Le pays invité d'honneur est choisi en fonction des relations de coopération qu'il entretient avec le Burkina Faso dans le domaine de la culture et de son engagement pour le développement des cinémas d'Afrique et de la Diaspora. Ce choix tient également compte des opportunités que ce pays pourrait offrir en termes de partenariat économique et de coproduction cinématographique et audiovisuelle. Le Mali remplit toutes ces conditions. Le choix du Mali comme pays invité d'honneur est donc un choix judicieux.

 Le FESPACO, c'est avant tout la compétition des films. Pour l'Etalon d'or de Yennenga, quinze films ont été sélectionnés dans la catégorie longs métrages de fiction. Pourquoi ce nombre ?

Quinze (15) films ont été effectivement sélectionnés pour la compétition officielle longs métrages de fiction et quinze (15) films dans la compétition officielle documentaires longs métrages. Les films sélectionnés dans ces deux sections compétissent pour remporter l'Etalon d'or de Yennenga réservé à leurs sections respectives. Ce sont ces chiffres qui ont été annoncés lors de la conférence de presse de dévoilement de la sélection officielle le vendredi 13 janvier dernier.
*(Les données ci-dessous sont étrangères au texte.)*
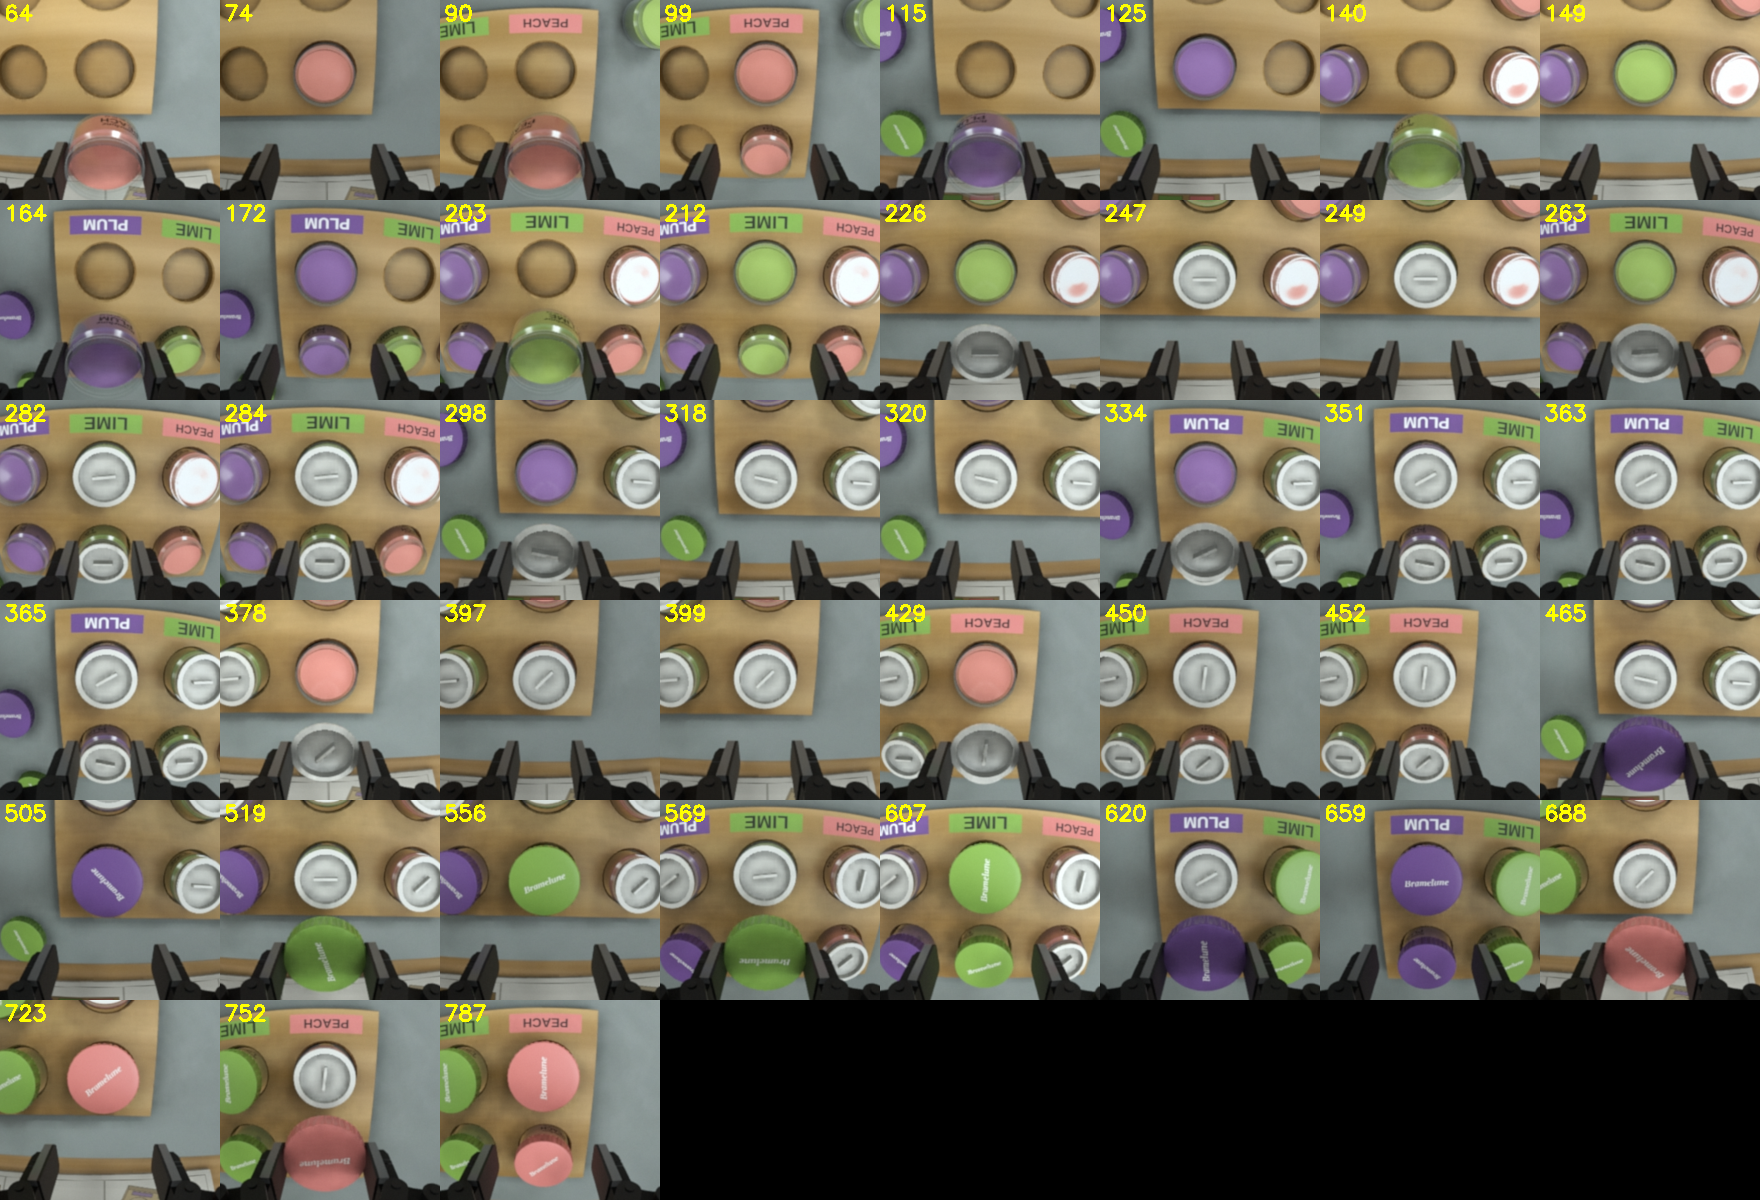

Vous pouvez vérifier ces informations sur le site officiel du FESPACO www.fespaco.org ou par voie de presse. Du reste le nombre de quinze (15) films pour les longs métrages est une recommandation issue de l'atelier international de réflexion sur le cinquantenaire du FESPACO et de ses futures éditions.

Cet atelier organisé à Ouagadougou au Pacific Hôtel, du 30 novembre au 02 décembre 2017 avec l'appui financier de l'Organisation internationale de la francophonie (OIF) dans le cadre des préparatifs de l'organisation de la 26ème l'édition-cinquantenaire du FESPACO a regroupé au total soixante-dix-sept (77) professionnels africains et de la Diaspora du secteur du cinéma et de l'audiovisuel et des personnes ressources y compris les anciens responsables du FESPACO, la Fédération nationale des cinéastes du Burkina (FNCB), la Fédération panafricaine des cinéastes (FEPACI), la Guilde africaine des réalisateurs et bien d'autres compétences.

 Comment jugez-vous la qualité de la production cinématographique en Afrique. Est-elle en progression ou en baisse ?

La production cinématographique en Afrique est d'une grande vitalité et en constante progression. Cette vitalité se bonifie davantage d'année en année. La preuve, malgré le contexte mondial marqué depuis plus d'une dizaine d'années par une récession économique, des crises à dimensions multiples et la difficulté de plus en plus accrue d'accéder à des sources de financements, nous avons enregistré l'inscription de mille quarante-six (1046) films pour le FESPACO 2019, mille cent trente-deux (1132) films pour le FESPACO 2021 et pour l'édition 2023 de la biennale, mille cent quarante-deux (1142) films.